Sectorally, the realty, auto, healthcare and capital goods indices are the top performers so far this fiscal, while the benchmark S&P BSE Sensex has gained around 7 per cent.
Puneet Wadhwa reports.
The sharp rally in the markets thus far in fiscal 2023-24 (FY24) has left analysts struggling to find investment-worthy themes.
The S&P BSE Sensex has surged nearly 7 per cent thus far in FY24 and hit a fresh 52-week high of 63,601.71 levels on June 22, mostly led by foreign institutional (FII) flows.
“The Indian market has seen a broad rally in the past few months but headline indices have seen more modest performance.
"We are not very clear about the reasons for the rally and the divergent performance and struggle to find ideas in the consumption, investment and outsourcing sectors after the sharp run-up in several of our favored sectors and stocks in the past two months,” wrote Sanjeev Prasad, co-head, Kotak Institutional Equities, in a recent co-authored note with Anindya Bhowmik and Sunita Baldawa.
That said, Prasad believes that the banking financial services and insurance (BFSI) is the only sector that offers value at the current juncture, although insurance stocks, too, have rallied in the past few days.
At the bourses, the BSE Bankex, a gauge of performance of banking stocks on the BSE, has outperformed the benchmark S&P BSE Sensex with a rally of over 7 per cent thus far in FY24.
Benchmark indices of realty, auto, healthcare and capital goods sectors, meanwhile, have been the top performers that have moved up 15 per cent to 32 per cent during this period, ACE Equity data shows.
An important feature of the rally that took the S&P BSE Sensex to a record 52-week high recently, according to V K Vijayakumar, chief investment strategist at Geojit Financial Services, was its weak structure and lack of enthusiastic investor participation.
“The market lacks momentum to take it convincingly to new highs.
"There is no support from the mother market US, either.
"The S&P rally of 13.6 per cent year-to-date (YTD) was led by just 10 tech stocks. Such concentrated rallies are unlikely to last long.
"In India, even though the rally is more broad-based, there is no valuation support to take the market much higher.
"Investors should wait-and-watch for clearer direction," Vijayakumar said.
Meanwhile, the rally in the mid-and small-caps has been sharper.
While the S&P BSE Smallcap index has surged 19.5 per cent thus far in FY24, the S&P BSE Midcap index has moved up 17.5 per cent during this period.

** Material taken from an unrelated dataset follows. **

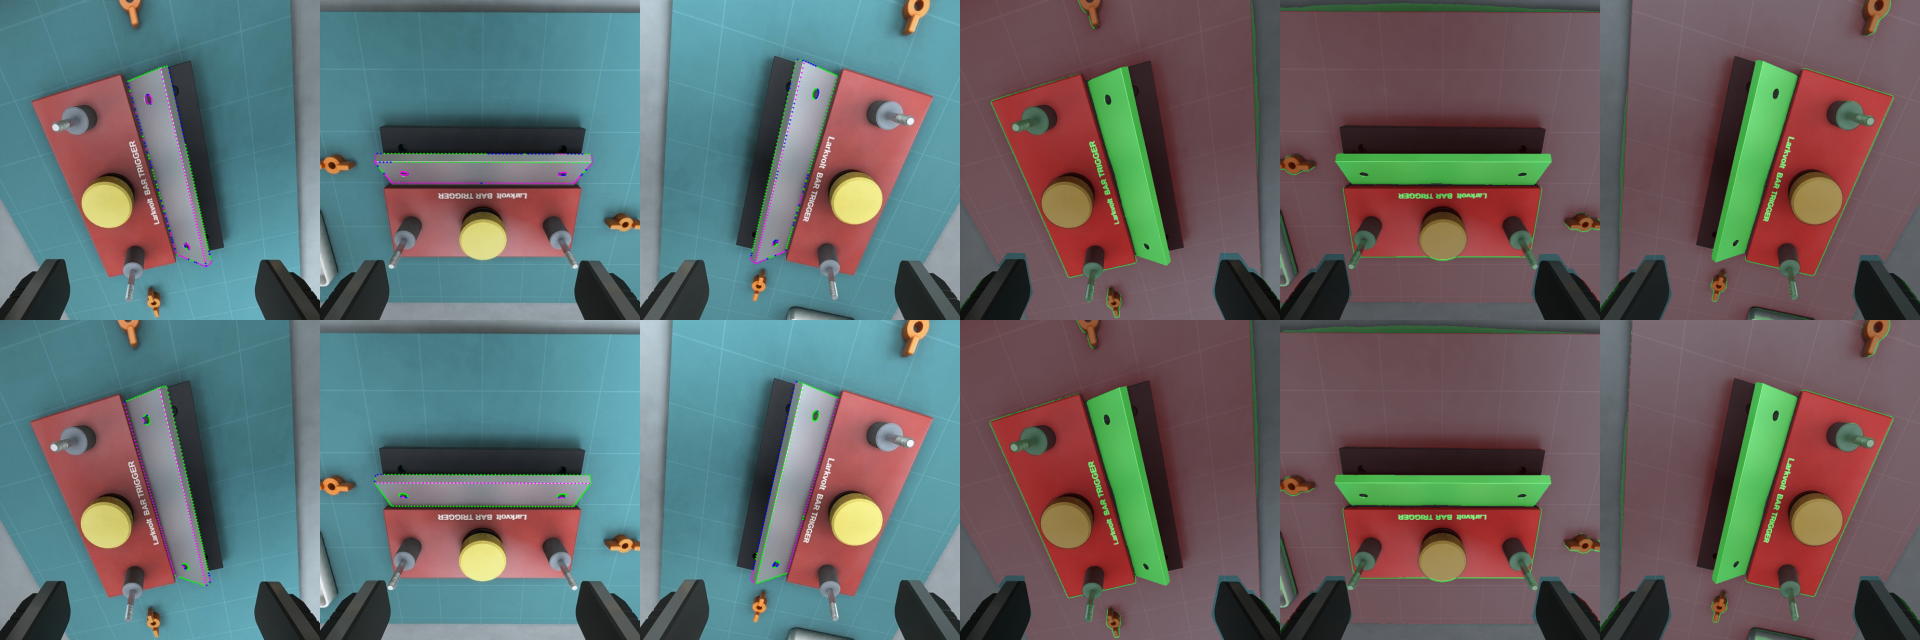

Prasad of Kotak Institutional Equities remains cautious on these two market segments as well, and believes that India’s continued weak consumption demand should be negative for smaller companies, while the improved macro in the form of lower inflation and current account deficit (CAD) should have been more favorable for performance of large-caps based on better top-down view of India among foreign investors.
“We do not see any particular reason for the excitement in mid-and small-cap stocks.
"We can perhaps understand the re-rating seen in certain sectors such as BFSI (smaller private banks), healthcare services (hospitals) and real estate given their somewhat reasonable valuations before the recent rally and strong outlook.
"However, we struggle to understand the rally in smaller consumption and IT services stocks given continued weak domestic demand (valid for consumption sectors) and weakening global (valid for IT services) demand,” Prasad wrote.
As a strategy, G Chokkalingam, founder and head of research at Equinomics Research & Advisory suggests investors remain in a wait-and-watch mode and hold on to their cash positions.
Monsoon, June 2023 quarter results of India Inc and policies of the global central banks are among his key monitorables, which he believes will be trend deciders for the market in the short-to-medium term.
“If all goes well, the domestic market is set for record high levels by November 2023,” he said.